Third, regarding the potential impeachment witnesses, Dittman informed the court he had attempted to find Mejia and Rizo, but could not locate them.

Fourth, regarding the car, Dittman informed the court that he had obtained the DMV records, which showed "the car had been essentially sold to a pick and pull type of business establishment" and thus salvaged. Hernandez complained that Dittman should have obtained the car because it was "used in the crime scene." When the court asked Hernandez to explain, Hernandez replied, "Basically the way it was stated on the [police] report was the suspects pulled out, stopped, got out of the car, shot Mr. Patel and got in the car and fled away." The court asked him, "What does the car prove?" Hernandez responded, "[F]or . . . gun residue if the car was actually used in the crime scene." The court stated, "It seems to me that is highly speculative. That if the car is the victim's car you would need a court order anyway. And by the time this is brought to anybody's attention any residue would . . . certainly have been long gone. And, finally, apparently Mr. Dittman has found out for you that the car has now been salvaged . . . ."

Fifth, regarding rent receipts, Dittman explained that he had subpoenaed the rent receipts from Town Gate Apartments, and he asked the property manager to deliver the records directly to the court. Addressing Hernandez, the court stated, "I assume this is to show that the witness Mejia is being financially compensated to testify against you." Hernandez replied, "Testify against me."

Last, regarding the phone and text message records, Dittman indicated he had subpoenaed those records from the phone company.

ii. Ruling

The court denied Hernandez's April 7 Marsden motion, stating, "I've had a lot of cases where Marsden motions have been made where there has been a lot stronger showing of the attorney's lack of care, attention, or knowledge about the case than this case. It sure seems to me that Mr. Dittman is probably putting out a 150 percent effort on your case compared to other cases. I would be surprised if he can give this kind of attention to all of his cases." The court found that "literally no stone has been left unturned. The witnesses you want impeached are being sought. The photographs have been secured. The rent receipt is being secured. [Dittman] has contacted the phone companies all at your particular request. And he has even tracked down the car. So I really think that you are being unreasonable in your expectation and complaints about Mr. Dittman." (Italics added.)

iii. Analysis

As the foregoing record shows, Hernandez increased the number of his complaints against his appointed counsel in his three-page April 7 Marsden motion, which raised six complaints that the court characterized as "unreasonable." We conclude the court did not abuse its discretion in denying this Marsden motion.
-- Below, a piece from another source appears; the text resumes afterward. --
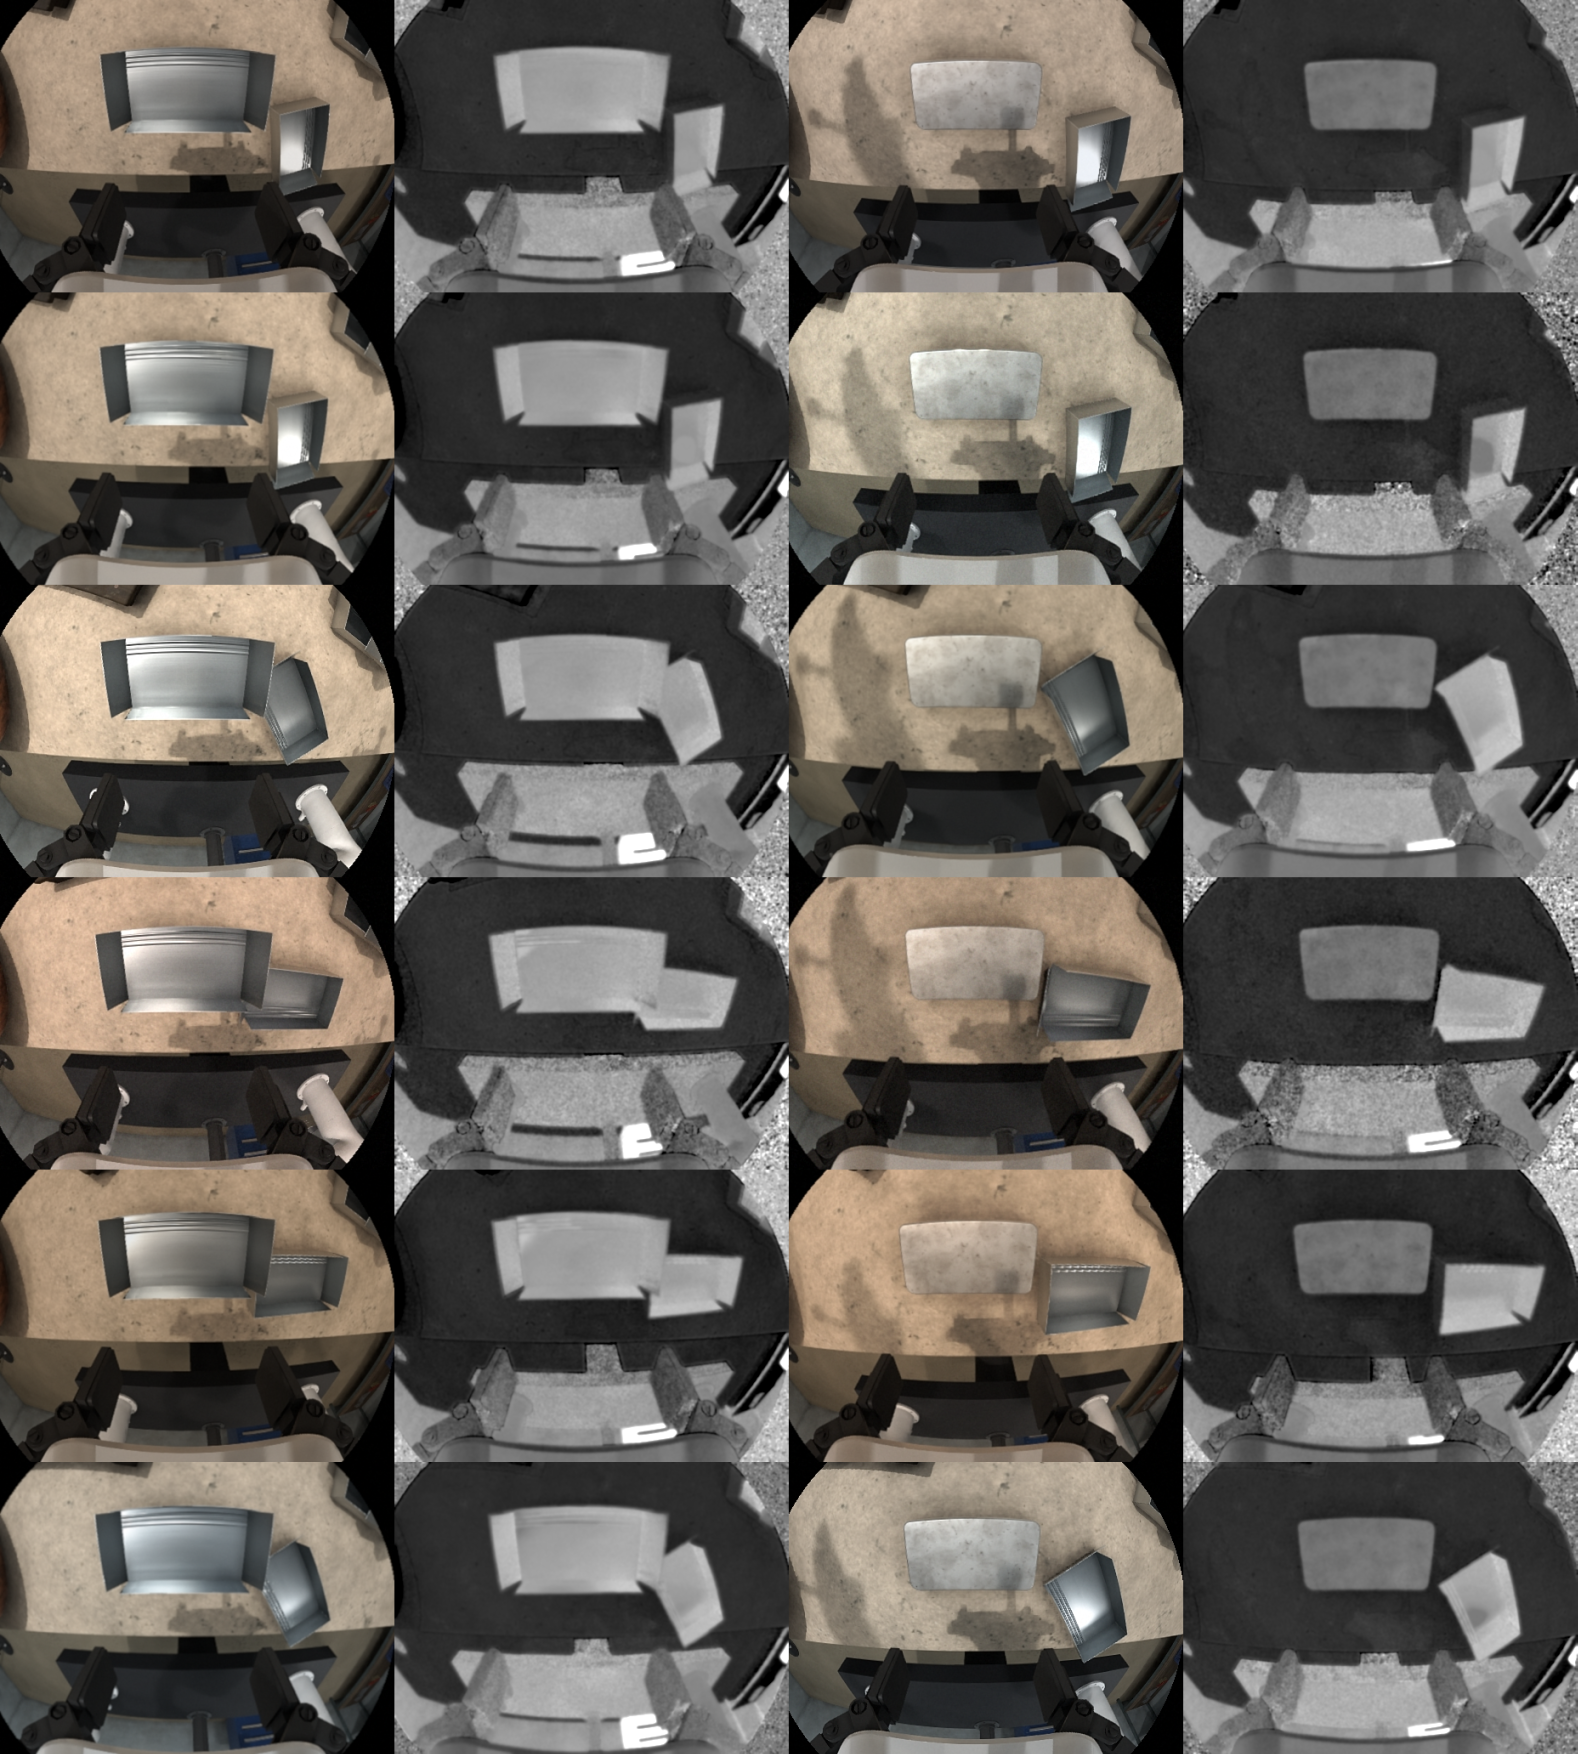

Hernandez's first complaint that Dittman failed to diligently prepare for trial lacked merit. As already noted, Dittman explained that he succeeded in obtaining dismissal of the great bodily injury enhancement allegation and the gun enhancement allegation for causing great bodily injury and informed the court that "[t]he only life sentence charge that is left against Mr. Hernandez is the attempted murder with premeditation." As will appear, Dittman was continuing to pursue his investigation in preparation for trial.

Hernandez's second complaint that Dittman had failed to obtain digital photographs of the victim's (i.e., Patel's) injuries also lacked merit. Dittman informed the court he had obtained photos of those injuries and had shown them to Hernandez in the jail. Hernandez admitted during the hearing that he had seen the photos of Patel's wounds.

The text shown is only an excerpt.